The day or two extra that grape growers were able to leave their fruit on the vines has resulted in exceptional flavours in all of the wines I have tasted from the 2019 vintage.

As you would expect, every vineyard is different with fruit ripening at slightly different times and this year was no exception, there were a couple of vineyards where the rain didn’t help some varieties and growers chose not to harvest a few tonne of fruit. A wise move indeed, better to leave compromised fruit behind than compromise your brand by producing substandard wines.

Despite a small amount of fruit not being harvested 2019 was the largest vintage on record in the Nelson region. Some 12,370 tonnes of wine grapes were harvested in the region, an increase of 36% on the small 2018 vintage. It was also 3.1% of the total New Zealand harvest for 2019 and made Nelson the 4th largest producer of wine grapes in the country.

While 3.1% may not seem much we need to remember that Marlborough produces 76.6% (305,467 tonnes in 2019) of grapes grown in New Zealand, Nelson moves ahead of Central Otago and is now only behind Hawke’s Bay and Gisborne in terms of production.

The other notable feature of the 2019 grape harvest in Nelson was how fast it was. In a perfect vintage grapes ripen at different time meaning winemakers can control the flow of wine production in the winery at a nice pace, this year the harvest was short and intense.

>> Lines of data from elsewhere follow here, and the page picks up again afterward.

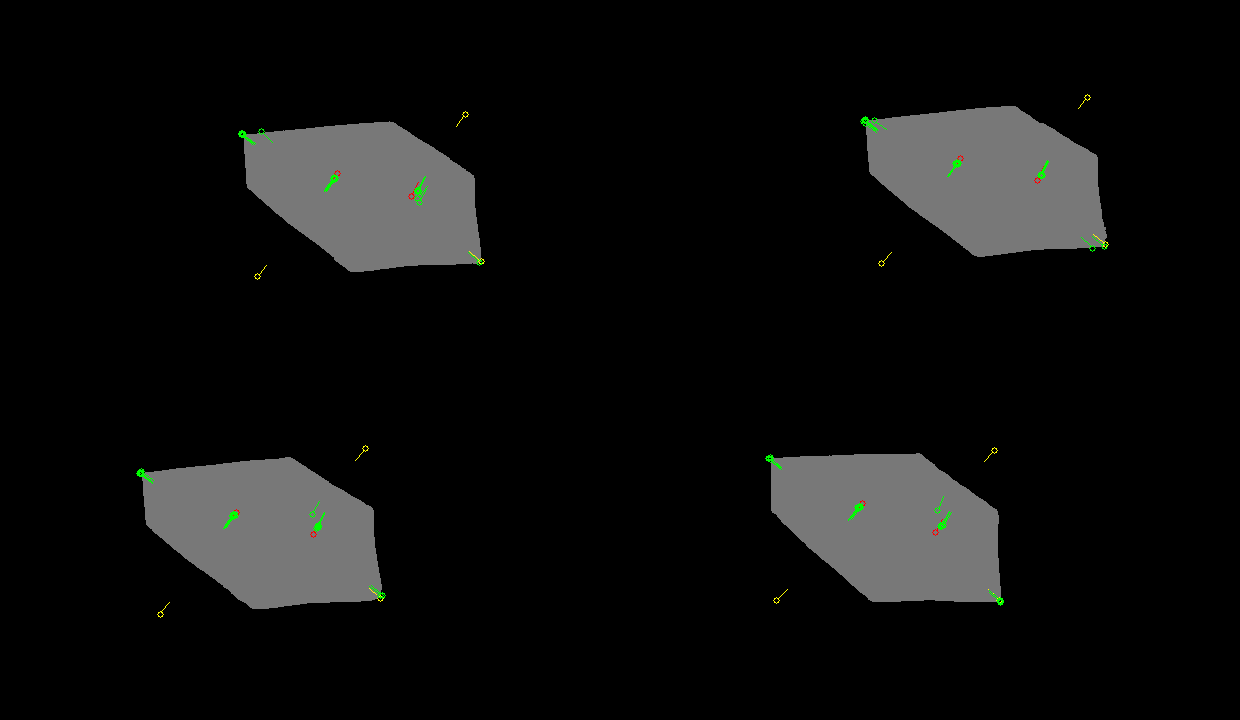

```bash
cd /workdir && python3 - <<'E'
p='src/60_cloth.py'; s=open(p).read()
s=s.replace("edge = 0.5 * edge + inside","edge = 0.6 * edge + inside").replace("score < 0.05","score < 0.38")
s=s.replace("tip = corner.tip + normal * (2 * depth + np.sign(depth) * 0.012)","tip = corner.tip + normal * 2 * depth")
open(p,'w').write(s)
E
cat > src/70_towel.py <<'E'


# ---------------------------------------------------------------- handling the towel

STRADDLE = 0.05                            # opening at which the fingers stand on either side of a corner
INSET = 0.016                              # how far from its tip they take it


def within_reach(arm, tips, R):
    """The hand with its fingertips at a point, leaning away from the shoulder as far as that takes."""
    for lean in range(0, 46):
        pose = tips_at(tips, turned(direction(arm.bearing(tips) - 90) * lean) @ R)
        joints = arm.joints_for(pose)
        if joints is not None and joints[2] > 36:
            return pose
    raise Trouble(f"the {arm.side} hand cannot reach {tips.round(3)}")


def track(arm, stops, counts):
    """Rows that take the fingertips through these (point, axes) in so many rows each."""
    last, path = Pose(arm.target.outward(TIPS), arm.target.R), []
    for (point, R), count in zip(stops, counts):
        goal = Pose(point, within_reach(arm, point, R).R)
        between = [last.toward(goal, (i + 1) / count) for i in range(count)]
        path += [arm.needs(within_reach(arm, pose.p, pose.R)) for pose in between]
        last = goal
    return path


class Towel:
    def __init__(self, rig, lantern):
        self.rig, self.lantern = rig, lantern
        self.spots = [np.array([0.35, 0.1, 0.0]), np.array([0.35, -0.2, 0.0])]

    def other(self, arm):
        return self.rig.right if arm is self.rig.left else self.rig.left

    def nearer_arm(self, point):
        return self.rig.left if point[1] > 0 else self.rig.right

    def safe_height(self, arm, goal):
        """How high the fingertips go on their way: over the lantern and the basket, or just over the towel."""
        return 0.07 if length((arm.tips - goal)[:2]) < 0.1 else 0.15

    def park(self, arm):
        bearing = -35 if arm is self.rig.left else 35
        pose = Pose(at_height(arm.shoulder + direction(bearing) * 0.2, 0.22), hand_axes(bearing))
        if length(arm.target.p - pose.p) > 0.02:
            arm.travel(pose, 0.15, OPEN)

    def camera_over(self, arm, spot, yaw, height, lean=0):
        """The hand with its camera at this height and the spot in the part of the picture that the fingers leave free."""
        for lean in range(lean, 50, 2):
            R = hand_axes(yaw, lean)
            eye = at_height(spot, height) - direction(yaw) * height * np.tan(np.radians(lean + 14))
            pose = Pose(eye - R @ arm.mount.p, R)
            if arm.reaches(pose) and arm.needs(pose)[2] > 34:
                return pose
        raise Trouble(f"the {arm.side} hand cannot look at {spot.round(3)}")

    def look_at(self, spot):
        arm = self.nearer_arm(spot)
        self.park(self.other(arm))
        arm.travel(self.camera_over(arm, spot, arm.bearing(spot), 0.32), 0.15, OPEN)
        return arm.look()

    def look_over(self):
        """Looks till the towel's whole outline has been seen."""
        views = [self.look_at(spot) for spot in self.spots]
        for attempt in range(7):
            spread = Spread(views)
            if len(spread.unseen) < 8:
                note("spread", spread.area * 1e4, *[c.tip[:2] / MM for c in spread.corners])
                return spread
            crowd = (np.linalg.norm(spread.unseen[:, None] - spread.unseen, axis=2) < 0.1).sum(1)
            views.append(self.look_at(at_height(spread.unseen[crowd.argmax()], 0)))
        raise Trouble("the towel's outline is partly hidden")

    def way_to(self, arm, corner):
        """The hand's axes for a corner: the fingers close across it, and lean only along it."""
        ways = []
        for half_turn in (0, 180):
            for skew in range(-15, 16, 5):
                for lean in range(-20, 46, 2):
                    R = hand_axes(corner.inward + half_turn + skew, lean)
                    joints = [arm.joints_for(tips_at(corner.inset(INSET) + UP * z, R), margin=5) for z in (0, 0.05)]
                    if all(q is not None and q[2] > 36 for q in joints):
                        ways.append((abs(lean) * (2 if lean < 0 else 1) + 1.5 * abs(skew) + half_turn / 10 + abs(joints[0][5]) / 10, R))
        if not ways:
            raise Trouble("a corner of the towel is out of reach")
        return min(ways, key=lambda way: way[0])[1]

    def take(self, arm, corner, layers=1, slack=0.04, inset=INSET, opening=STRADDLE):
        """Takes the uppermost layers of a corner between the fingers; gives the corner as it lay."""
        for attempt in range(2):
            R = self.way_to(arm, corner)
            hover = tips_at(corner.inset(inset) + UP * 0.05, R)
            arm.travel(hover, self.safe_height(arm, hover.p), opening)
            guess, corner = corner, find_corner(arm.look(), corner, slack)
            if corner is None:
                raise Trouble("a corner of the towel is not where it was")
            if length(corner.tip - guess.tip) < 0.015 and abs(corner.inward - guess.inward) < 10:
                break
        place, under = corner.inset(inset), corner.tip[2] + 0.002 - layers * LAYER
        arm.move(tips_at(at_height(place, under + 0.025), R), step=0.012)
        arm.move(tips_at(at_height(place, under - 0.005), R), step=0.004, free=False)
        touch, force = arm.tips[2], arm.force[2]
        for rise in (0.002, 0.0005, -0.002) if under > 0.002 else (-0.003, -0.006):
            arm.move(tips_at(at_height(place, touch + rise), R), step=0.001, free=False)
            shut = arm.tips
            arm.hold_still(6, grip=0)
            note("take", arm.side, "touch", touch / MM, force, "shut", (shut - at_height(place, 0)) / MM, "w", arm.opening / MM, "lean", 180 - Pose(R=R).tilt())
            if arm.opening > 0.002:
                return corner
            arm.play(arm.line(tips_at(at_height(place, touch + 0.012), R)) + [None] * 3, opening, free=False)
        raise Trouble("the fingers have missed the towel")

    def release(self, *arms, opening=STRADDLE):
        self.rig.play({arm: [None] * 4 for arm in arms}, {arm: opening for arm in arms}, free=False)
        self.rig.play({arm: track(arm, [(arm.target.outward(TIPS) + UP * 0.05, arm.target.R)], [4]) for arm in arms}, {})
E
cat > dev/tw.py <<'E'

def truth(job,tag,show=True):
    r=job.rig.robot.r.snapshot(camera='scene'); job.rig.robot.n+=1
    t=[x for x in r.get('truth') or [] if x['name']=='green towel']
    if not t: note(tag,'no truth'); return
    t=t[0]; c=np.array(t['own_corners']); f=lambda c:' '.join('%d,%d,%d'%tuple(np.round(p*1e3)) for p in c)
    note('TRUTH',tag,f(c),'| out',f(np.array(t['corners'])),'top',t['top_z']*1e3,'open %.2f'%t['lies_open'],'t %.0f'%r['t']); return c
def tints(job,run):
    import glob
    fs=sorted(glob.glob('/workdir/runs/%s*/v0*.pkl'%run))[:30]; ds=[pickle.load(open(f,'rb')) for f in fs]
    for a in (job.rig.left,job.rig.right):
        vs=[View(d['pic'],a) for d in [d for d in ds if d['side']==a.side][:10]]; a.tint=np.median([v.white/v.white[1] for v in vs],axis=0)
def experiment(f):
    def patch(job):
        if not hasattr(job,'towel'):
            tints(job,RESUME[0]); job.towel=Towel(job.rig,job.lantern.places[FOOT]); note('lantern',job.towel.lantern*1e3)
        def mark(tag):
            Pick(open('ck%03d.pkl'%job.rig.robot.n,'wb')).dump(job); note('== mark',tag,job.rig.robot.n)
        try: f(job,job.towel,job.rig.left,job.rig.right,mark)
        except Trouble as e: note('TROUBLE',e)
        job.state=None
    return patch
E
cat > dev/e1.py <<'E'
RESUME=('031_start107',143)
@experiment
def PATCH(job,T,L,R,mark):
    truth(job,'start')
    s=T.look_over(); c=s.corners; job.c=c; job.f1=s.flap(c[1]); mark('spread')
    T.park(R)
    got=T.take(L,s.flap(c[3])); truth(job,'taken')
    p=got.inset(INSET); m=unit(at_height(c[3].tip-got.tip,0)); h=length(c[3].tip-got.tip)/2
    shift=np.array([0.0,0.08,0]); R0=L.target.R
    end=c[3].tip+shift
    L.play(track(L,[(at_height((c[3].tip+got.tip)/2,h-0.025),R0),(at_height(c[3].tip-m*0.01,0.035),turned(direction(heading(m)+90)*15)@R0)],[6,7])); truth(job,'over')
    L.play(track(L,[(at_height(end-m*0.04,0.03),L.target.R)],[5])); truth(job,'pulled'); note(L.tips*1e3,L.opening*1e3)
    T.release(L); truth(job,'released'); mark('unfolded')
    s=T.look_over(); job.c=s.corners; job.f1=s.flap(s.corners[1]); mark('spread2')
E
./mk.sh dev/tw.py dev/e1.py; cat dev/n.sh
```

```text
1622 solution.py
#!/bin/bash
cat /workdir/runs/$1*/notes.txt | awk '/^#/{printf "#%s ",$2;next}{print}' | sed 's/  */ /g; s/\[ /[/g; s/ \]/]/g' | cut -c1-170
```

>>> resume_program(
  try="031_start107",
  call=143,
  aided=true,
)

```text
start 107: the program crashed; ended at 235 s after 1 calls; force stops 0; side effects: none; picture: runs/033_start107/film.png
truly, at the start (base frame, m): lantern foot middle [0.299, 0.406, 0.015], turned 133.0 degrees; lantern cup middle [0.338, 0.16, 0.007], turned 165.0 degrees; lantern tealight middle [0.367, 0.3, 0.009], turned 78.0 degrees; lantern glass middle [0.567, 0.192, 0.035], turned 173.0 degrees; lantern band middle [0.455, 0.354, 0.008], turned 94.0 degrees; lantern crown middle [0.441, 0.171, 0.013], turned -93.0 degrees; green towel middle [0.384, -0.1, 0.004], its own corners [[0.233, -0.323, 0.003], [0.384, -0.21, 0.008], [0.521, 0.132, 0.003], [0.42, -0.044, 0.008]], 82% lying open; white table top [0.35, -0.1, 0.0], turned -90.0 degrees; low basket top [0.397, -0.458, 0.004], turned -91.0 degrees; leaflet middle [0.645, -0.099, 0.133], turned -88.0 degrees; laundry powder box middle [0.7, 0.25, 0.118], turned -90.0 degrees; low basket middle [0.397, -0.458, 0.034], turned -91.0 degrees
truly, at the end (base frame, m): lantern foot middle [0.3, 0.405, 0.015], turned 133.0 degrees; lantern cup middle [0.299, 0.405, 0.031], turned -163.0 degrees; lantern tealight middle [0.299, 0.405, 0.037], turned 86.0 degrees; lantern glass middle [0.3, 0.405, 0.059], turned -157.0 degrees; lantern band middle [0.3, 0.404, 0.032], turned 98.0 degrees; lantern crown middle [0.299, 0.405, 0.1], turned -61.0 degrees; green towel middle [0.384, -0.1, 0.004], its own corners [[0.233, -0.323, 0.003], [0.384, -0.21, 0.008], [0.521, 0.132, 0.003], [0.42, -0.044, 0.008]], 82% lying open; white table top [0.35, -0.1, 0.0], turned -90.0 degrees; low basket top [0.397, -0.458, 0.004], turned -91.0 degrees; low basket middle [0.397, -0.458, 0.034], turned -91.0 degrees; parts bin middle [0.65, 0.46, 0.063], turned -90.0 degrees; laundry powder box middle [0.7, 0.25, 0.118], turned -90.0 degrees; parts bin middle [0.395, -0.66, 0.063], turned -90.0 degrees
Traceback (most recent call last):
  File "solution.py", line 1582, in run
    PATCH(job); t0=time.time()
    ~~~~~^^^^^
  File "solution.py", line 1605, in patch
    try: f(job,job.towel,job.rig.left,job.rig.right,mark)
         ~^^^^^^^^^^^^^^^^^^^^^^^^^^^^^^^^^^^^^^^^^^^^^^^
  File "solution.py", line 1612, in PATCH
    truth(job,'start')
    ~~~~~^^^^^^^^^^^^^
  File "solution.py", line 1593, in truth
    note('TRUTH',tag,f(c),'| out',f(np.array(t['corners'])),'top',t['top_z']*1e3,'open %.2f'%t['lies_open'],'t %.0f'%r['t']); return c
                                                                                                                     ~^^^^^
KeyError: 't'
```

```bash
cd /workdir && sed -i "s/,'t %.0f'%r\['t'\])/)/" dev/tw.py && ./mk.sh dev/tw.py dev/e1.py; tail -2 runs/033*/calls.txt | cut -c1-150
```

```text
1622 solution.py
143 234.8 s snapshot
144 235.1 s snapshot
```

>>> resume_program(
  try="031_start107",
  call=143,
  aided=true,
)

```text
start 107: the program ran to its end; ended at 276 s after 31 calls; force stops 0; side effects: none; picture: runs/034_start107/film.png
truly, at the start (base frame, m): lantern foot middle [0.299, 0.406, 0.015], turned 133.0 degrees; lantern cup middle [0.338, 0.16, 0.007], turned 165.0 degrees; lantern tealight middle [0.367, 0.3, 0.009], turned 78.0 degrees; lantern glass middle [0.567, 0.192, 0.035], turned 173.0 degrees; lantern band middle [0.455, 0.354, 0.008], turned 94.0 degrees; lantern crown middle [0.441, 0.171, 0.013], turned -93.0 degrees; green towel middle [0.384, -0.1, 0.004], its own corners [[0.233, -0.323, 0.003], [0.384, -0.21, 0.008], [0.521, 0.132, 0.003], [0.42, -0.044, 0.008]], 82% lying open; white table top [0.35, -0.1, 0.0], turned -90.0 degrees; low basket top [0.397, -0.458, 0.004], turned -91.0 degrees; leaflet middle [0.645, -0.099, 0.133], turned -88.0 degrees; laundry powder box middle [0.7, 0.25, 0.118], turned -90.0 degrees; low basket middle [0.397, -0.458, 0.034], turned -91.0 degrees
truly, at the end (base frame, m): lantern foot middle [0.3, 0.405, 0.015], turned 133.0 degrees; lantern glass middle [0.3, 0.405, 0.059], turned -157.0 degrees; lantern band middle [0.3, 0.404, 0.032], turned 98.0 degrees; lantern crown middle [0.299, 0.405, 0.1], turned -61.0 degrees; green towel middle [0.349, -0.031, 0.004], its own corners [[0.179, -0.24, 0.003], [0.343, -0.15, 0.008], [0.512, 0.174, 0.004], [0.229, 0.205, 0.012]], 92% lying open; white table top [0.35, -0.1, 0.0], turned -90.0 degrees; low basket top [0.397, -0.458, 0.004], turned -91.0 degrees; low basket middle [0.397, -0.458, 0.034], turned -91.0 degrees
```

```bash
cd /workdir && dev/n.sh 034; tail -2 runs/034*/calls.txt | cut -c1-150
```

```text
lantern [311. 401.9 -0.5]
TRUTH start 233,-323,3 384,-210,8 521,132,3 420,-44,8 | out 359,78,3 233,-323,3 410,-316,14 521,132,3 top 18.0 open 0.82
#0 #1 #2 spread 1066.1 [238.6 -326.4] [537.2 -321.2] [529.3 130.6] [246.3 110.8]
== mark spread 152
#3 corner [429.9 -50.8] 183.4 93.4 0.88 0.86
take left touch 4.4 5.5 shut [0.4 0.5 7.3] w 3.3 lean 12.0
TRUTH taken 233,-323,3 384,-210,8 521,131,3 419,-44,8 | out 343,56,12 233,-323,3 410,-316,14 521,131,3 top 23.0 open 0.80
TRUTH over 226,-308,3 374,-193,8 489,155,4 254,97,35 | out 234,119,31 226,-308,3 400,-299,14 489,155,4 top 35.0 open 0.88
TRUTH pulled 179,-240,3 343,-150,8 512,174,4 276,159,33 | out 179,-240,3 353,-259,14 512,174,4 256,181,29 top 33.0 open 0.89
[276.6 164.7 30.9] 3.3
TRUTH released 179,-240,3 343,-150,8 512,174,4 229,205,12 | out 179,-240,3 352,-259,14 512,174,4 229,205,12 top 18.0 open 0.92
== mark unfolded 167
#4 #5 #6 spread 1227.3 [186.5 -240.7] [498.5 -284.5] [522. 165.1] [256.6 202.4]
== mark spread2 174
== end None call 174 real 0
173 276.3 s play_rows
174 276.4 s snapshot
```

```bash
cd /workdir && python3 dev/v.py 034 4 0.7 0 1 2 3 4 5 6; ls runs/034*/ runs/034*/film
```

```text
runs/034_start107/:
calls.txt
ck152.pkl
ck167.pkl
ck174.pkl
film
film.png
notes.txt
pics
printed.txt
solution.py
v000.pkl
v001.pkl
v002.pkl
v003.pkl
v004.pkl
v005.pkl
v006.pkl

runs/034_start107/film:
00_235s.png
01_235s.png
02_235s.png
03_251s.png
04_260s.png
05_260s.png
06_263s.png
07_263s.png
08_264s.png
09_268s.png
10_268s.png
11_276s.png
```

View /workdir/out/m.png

For smaller producers the vintage lasted a mere 10 to 14 days with every variety hitting the winery at the same time and while this did put winemakers and facilities under pressure there were also plenty of smiles on tired winemakers faces. The smiles were brought about because of the incredible quality of fruit being delivered from vineyards for them to work their magic with.

Again, it goes without saying some of the larger vineyards couldn’t be harvested before the long days of rain arrived and caused havoc with remaining fruit so imagine just how big the vintage could have been if Mother Nature didn’t have a little cry.

What do the wines 2019 vintage taste like? In a word, beautiful!

My picks for this year – 2019 wines like Sauvignon Blanc, Pinot Gris, Gewurztraminer, Pinot Blanc and Rosé from Nelson are packed with ripe fruit flavours with refreshing yet soft acidity making them irresistible.

Based on some barrel samples I had recently, when wines like Chardonnay and Pinot Noir are released in about 12 months you simply have to buy them, there are some real treats slumbering away in barrels.

Most wineries open their cellar doors after a break for vintage and winter at Labour Weekend so head to www.winenelson.co.nz and download the regional wine map then spend a few days enjoying the beautiful wines on offer in this region.